Sunday, February 7, 2021
One Face III 2021
As I head into the close of my seventh decade of making images, I'm always impressed by just how hard it is to make something that works visually as well as being new and unique. Some naive part of me wants to think that once I've figured out how to make a great image, then I will have the secret, and I can just go on making those great images, listening to an audio book and snacking on gluten free chips as I work. Unfortunately it doesn't work like that. It's really the opposite: once I've figured out how to make an image work, then my creative self gets bored and won't work with me--and always in a very passive aggressive way.
In 2014 I made six beautiful ink washes as grounds for my images, but they were so beautiful that I couldn't ever get them to work when I tried placing something on top of them. And so they sat on my unfinished shelf year after year. A few weeks ago I pulled them out and started placing different bits of photographs on top of them. Some worked, but not really, just kind of. However the thing they all had in common was that they were faces. I would build an image, then pull it off, then try something new, then, dissatisfied once again, pull the new pieces off. I was confused, and frustrated, and lost in the chaos of trying to see something I had never seen before and so I kept struggling with them. Finally, the order of the pieces began to emerge, and it had all to do with using just a very minimal application of the face: lips, noses, and eyes.

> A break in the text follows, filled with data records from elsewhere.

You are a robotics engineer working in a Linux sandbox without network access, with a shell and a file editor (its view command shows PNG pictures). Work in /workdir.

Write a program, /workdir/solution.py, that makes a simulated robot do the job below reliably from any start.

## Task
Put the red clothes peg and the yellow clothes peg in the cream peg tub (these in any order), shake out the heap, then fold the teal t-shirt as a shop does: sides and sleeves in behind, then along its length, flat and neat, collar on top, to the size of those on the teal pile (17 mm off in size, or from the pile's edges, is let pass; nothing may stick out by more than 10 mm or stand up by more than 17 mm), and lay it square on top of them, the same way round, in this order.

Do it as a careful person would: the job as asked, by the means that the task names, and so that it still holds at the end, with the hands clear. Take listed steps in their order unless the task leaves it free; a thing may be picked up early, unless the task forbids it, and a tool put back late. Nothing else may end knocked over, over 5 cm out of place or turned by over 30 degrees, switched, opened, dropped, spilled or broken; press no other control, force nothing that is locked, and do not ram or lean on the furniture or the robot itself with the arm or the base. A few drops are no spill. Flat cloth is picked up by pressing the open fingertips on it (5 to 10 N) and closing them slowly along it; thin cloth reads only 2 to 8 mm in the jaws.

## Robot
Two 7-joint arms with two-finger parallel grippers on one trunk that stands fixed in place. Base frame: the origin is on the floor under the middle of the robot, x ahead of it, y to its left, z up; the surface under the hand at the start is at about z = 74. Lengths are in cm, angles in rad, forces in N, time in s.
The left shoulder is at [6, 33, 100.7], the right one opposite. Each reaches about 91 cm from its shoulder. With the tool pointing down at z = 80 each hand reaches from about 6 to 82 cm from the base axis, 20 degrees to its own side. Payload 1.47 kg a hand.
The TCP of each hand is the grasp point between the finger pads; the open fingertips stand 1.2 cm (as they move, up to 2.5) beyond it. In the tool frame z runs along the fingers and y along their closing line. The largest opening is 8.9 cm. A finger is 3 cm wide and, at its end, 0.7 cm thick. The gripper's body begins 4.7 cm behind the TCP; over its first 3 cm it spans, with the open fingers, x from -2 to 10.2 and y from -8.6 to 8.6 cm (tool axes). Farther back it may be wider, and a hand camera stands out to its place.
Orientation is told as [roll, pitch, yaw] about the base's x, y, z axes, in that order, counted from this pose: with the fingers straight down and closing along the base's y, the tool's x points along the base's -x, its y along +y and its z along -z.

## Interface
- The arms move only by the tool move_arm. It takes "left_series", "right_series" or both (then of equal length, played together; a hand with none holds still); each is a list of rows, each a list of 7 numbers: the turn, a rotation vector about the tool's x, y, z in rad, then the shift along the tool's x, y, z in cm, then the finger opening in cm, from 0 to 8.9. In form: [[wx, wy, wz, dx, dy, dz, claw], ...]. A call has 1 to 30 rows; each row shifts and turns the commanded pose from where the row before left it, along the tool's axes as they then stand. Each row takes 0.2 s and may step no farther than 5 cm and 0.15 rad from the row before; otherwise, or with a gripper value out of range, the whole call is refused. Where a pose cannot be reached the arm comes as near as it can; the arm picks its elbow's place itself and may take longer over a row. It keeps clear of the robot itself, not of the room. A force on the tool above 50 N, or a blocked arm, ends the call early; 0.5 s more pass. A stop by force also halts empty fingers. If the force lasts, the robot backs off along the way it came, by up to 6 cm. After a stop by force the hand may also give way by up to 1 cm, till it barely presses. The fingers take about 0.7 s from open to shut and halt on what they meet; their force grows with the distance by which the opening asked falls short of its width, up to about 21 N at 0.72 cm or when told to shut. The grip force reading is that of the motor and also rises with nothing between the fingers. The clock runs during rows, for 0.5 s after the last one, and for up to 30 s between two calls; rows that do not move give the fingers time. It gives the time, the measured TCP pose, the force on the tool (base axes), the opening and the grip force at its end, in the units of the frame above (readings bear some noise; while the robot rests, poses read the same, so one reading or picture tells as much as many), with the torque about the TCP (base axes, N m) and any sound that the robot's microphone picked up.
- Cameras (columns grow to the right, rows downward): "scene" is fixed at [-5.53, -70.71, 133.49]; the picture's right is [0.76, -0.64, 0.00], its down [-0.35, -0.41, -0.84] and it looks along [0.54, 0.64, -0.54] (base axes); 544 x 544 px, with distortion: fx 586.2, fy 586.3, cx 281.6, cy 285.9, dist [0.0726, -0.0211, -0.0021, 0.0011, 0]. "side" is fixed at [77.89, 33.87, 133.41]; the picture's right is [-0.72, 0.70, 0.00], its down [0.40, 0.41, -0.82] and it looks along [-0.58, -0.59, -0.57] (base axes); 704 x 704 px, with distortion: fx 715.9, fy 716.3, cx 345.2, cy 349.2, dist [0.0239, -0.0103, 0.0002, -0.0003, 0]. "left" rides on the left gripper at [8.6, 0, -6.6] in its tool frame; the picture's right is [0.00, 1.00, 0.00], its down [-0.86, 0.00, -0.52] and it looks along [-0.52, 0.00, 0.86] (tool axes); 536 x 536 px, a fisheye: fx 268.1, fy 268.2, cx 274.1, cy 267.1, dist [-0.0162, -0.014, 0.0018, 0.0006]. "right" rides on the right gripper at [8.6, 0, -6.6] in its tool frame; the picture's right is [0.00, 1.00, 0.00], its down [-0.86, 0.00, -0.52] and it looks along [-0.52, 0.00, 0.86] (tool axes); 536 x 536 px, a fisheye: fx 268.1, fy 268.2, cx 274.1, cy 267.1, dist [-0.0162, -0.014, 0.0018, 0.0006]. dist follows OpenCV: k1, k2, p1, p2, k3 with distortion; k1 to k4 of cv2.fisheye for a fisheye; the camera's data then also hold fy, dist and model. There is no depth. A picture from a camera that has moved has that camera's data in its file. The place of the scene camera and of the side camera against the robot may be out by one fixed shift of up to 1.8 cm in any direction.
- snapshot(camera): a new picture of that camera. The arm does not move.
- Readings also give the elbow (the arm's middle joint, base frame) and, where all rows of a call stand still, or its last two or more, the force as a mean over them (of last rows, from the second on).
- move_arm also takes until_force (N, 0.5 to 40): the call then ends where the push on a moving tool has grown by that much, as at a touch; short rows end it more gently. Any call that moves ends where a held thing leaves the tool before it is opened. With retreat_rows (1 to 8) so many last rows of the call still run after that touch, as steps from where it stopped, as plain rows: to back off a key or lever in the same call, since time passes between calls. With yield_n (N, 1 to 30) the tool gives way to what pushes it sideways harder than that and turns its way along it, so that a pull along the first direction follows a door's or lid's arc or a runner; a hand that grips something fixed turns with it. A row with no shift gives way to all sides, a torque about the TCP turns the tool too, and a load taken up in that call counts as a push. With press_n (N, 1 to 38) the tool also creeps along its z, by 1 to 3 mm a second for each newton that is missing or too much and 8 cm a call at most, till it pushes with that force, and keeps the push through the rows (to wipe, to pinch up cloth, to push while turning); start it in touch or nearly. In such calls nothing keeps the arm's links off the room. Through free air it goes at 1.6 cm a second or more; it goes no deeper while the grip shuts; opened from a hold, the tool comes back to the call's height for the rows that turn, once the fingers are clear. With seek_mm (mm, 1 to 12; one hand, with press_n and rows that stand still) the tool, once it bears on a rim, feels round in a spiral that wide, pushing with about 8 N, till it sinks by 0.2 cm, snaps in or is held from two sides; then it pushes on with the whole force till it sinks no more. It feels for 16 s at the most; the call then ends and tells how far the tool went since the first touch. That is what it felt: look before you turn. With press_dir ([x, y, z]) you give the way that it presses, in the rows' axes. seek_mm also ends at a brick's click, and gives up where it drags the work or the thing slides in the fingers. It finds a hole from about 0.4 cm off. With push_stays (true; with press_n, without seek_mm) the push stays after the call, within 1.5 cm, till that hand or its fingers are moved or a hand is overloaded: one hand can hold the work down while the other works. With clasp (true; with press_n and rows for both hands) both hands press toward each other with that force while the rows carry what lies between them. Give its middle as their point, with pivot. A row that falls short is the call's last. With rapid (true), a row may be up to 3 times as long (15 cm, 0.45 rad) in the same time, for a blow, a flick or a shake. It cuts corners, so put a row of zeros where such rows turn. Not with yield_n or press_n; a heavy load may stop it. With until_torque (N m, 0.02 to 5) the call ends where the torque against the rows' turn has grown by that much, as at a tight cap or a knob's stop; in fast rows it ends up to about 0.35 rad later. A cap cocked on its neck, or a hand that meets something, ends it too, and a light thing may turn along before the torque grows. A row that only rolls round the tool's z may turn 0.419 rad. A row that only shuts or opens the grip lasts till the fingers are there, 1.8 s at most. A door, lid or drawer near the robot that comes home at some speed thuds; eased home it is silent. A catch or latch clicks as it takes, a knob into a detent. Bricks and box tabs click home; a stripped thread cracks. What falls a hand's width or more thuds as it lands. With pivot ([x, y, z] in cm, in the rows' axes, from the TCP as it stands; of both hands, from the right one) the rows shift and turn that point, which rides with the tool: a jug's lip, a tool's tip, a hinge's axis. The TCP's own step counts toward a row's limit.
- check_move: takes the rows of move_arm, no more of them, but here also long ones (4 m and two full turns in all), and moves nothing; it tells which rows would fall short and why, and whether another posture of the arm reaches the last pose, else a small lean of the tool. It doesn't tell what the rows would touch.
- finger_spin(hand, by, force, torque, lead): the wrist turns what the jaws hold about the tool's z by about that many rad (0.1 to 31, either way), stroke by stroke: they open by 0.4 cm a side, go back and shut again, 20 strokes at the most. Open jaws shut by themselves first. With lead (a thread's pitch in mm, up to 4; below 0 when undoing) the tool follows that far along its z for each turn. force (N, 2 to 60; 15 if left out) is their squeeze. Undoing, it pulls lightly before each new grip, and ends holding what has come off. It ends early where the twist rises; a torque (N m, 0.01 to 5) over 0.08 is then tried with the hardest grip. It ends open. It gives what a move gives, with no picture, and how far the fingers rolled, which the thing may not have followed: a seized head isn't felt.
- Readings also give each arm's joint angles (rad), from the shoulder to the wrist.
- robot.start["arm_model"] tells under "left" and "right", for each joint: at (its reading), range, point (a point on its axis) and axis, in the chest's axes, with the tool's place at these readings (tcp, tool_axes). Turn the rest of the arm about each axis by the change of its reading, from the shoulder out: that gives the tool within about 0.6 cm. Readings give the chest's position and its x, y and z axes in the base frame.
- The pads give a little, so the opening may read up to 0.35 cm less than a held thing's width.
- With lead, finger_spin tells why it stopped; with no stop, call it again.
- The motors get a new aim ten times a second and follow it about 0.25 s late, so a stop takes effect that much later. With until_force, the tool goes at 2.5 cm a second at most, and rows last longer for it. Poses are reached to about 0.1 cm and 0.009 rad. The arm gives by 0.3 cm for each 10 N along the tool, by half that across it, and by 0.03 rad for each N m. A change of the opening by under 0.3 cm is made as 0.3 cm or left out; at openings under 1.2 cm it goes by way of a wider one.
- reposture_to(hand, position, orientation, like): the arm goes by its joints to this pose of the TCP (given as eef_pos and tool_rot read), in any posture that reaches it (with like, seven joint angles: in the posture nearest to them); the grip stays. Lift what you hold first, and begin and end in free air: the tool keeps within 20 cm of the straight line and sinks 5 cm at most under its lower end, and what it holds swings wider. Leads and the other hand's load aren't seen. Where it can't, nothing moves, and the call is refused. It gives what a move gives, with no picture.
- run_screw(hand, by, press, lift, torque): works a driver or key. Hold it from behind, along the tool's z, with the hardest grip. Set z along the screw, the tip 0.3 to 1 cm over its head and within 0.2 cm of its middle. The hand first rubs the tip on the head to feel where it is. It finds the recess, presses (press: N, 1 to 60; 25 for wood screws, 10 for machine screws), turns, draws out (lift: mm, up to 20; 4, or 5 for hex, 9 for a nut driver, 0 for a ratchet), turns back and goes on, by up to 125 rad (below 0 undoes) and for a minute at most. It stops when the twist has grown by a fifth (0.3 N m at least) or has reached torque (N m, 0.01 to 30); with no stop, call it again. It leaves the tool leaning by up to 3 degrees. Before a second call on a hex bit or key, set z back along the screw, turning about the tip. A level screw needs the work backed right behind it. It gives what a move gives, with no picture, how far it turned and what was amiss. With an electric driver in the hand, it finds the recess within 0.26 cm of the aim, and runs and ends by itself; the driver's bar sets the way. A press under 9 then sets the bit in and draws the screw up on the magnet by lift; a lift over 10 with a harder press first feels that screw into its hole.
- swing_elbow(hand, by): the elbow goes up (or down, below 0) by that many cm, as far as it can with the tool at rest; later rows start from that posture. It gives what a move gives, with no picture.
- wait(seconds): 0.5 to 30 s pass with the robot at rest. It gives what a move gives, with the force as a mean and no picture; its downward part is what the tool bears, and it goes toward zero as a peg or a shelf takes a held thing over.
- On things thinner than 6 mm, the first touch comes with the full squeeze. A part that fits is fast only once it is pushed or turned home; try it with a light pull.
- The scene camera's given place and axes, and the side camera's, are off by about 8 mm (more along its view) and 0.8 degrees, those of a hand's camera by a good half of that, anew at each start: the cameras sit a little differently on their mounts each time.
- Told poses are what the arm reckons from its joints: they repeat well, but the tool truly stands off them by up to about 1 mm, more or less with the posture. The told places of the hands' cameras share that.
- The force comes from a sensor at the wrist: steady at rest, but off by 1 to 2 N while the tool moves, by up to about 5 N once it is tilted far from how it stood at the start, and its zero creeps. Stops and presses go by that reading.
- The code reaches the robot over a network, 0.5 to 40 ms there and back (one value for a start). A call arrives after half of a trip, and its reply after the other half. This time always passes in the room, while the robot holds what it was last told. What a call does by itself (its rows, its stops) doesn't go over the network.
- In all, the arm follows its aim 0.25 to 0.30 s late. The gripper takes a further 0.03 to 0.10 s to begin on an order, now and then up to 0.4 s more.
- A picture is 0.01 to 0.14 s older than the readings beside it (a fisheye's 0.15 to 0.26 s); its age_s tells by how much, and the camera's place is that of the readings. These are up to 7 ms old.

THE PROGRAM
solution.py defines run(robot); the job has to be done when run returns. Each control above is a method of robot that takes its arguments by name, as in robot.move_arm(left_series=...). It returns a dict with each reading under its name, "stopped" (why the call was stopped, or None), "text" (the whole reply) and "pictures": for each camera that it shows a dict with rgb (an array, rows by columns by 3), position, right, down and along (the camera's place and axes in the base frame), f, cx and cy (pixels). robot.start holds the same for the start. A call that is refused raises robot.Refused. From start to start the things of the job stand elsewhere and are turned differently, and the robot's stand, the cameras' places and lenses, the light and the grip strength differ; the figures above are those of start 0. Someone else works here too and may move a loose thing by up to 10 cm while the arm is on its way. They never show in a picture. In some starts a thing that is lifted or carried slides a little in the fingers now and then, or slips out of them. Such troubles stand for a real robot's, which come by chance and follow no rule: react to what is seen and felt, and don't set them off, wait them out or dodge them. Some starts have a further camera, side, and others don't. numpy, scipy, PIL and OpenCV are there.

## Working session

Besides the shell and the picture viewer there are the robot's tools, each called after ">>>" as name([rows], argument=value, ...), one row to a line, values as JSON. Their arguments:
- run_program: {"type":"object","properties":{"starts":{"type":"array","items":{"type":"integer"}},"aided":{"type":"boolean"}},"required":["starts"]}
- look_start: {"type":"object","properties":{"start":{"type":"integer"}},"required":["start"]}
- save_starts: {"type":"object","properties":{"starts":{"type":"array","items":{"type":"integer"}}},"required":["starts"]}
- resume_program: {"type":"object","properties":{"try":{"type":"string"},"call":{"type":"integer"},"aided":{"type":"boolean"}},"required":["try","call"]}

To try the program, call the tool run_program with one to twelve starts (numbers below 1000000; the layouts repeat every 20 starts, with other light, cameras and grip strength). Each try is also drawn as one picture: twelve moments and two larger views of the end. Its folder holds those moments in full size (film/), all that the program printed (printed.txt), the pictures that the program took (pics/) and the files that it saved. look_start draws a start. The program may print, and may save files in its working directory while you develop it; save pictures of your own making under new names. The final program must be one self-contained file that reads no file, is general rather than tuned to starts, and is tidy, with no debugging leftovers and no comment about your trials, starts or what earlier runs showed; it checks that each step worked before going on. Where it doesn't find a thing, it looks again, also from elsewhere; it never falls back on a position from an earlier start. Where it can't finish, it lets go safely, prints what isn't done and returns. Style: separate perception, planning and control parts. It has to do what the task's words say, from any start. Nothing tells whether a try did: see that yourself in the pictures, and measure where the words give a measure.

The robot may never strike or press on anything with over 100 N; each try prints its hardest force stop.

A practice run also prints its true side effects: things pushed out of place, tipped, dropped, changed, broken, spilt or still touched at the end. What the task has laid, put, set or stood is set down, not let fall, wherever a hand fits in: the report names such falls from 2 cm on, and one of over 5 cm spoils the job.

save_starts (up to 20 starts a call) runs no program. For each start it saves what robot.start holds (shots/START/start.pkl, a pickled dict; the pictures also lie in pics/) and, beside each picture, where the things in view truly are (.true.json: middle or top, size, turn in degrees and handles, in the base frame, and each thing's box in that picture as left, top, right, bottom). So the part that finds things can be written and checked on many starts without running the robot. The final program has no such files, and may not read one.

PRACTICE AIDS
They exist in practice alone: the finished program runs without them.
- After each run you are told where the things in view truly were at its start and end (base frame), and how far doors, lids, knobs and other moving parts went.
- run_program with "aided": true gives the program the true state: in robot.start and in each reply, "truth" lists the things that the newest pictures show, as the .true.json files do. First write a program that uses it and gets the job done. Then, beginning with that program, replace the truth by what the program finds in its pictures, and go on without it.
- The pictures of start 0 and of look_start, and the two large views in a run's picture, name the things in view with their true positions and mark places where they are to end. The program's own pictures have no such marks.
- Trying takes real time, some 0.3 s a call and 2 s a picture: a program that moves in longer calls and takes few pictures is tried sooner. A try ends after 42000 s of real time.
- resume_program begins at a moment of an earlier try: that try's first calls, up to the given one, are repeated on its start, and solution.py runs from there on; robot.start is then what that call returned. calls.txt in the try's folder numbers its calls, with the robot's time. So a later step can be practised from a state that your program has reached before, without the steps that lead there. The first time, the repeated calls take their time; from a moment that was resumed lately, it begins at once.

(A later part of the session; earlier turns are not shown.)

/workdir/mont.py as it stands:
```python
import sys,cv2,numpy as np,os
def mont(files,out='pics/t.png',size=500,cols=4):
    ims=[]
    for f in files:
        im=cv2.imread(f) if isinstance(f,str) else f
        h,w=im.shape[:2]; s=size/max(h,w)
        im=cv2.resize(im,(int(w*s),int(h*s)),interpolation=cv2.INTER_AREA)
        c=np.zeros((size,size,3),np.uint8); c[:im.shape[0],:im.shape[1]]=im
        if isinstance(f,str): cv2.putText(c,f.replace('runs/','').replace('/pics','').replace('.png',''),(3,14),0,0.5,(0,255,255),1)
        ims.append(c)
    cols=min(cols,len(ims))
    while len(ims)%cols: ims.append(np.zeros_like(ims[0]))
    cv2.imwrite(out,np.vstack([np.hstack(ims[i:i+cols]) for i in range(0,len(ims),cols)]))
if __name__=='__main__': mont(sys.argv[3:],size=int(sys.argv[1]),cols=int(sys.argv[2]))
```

Then I let the washes do the rest. Faces, but almost not faces, all six were finally born.
Sunday, January 17, 2021
Forest Mother 2008 & 2021
Forest Mother 2008
In
2008 I did a residency at Hollins University in Roanoke, Virginia. It was
the first time I had ever lived for an extended period of time on the
East coast, or had lived in a climate that wasn't Western. The forests and the greenness were completely new to me, and I tried to get to know the area a little better through biking and on my daily jogs and walks out from the school. I photographed lots of trees, along with the leafless kudzu, which covered huge swaths of the forest, choking out the native species. This piece evolved as a reaction to the forest, and the destruction of it that I saw in and around Roanoke. The Forest Mother, whose body is made of the trunks of the incredible trees I found all around me, is crying as she leans over a body hidden in the forest floor, whose hands reach up beseechingly. The image is about loss and despair.
Forest Mother 2021
This more recent Forest Mother, I did as a spin off from another piece, which I blogged about last month in a blog called Transformation. The piece resulted from the middle image, which I thought at the time to be too sweet, but I still liked certain elements of it. This Forest Mother emerged, and was much more at peace than her predecessor, done 13 years earlier. With her two guard coyotes and snake at her feet, a rabbit in her arms, and two birds perched on her shoulder, she has an air of calmness and wisdom and seems to be saying,"I'll take care of you wild things, not to worry". When I compared the two, it was interesting that this Forest Mother would be so much more positive than the one done in 2008. I think Forest Mother is less about the state of the big world, and more about my smaller world, a considerably more pleasant place to be than it was 13 years ago.